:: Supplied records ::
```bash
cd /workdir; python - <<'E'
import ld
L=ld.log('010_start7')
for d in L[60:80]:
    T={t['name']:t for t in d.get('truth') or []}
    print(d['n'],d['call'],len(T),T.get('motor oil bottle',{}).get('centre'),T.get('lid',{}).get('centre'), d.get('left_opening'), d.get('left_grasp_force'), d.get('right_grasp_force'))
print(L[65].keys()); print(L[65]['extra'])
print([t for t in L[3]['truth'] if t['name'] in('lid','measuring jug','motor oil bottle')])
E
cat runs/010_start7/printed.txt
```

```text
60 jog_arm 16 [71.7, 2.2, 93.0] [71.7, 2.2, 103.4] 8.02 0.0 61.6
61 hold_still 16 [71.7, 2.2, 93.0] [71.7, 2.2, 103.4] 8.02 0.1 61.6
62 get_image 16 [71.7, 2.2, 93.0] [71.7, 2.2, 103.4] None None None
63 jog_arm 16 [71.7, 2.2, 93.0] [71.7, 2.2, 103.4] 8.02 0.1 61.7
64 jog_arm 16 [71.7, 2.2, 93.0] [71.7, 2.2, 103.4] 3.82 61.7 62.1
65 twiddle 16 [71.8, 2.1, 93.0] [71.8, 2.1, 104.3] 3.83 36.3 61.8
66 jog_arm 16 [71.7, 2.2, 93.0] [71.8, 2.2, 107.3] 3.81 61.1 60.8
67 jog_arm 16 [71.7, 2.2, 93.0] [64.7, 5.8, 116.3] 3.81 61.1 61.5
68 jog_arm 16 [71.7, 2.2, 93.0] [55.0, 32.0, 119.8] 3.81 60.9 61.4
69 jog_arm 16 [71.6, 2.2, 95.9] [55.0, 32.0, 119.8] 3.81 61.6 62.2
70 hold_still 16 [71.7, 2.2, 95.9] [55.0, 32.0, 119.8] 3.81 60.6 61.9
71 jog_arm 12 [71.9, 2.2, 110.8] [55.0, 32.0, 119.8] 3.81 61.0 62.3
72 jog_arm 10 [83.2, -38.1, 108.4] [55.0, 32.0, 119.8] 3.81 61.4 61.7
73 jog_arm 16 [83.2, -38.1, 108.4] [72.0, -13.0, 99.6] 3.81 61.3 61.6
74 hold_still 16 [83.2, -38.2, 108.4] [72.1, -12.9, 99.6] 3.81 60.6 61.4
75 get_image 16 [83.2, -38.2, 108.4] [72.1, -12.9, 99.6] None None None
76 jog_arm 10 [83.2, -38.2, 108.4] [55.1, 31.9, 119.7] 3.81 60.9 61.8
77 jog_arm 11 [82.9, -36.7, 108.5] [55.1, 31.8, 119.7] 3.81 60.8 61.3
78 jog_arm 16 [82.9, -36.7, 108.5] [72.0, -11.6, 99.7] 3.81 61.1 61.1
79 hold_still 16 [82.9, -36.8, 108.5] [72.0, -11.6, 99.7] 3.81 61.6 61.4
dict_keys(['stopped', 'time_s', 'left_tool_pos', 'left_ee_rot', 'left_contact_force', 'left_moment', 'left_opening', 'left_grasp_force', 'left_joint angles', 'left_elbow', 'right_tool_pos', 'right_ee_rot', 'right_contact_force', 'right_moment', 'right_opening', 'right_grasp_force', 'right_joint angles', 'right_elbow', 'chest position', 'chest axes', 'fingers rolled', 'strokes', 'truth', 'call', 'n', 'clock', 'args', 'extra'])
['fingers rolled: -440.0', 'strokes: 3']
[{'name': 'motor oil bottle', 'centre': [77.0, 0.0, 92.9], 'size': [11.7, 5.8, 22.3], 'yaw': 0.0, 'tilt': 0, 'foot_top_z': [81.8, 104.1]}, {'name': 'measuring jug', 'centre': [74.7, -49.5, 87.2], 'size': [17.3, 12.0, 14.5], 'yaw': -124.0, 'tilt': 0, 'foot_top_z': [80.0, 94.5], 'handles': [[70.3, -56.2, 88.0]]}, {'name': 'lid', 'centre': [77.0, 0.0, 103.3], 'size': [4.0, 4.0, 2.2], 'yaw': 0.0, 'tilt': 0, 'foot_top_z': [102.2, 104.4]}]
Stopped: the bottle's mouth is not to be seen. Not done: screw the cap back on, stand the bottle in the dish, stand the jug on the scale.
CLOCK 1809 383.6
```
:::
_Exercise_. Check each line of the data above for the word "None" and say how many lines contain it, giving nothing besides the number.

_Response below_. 2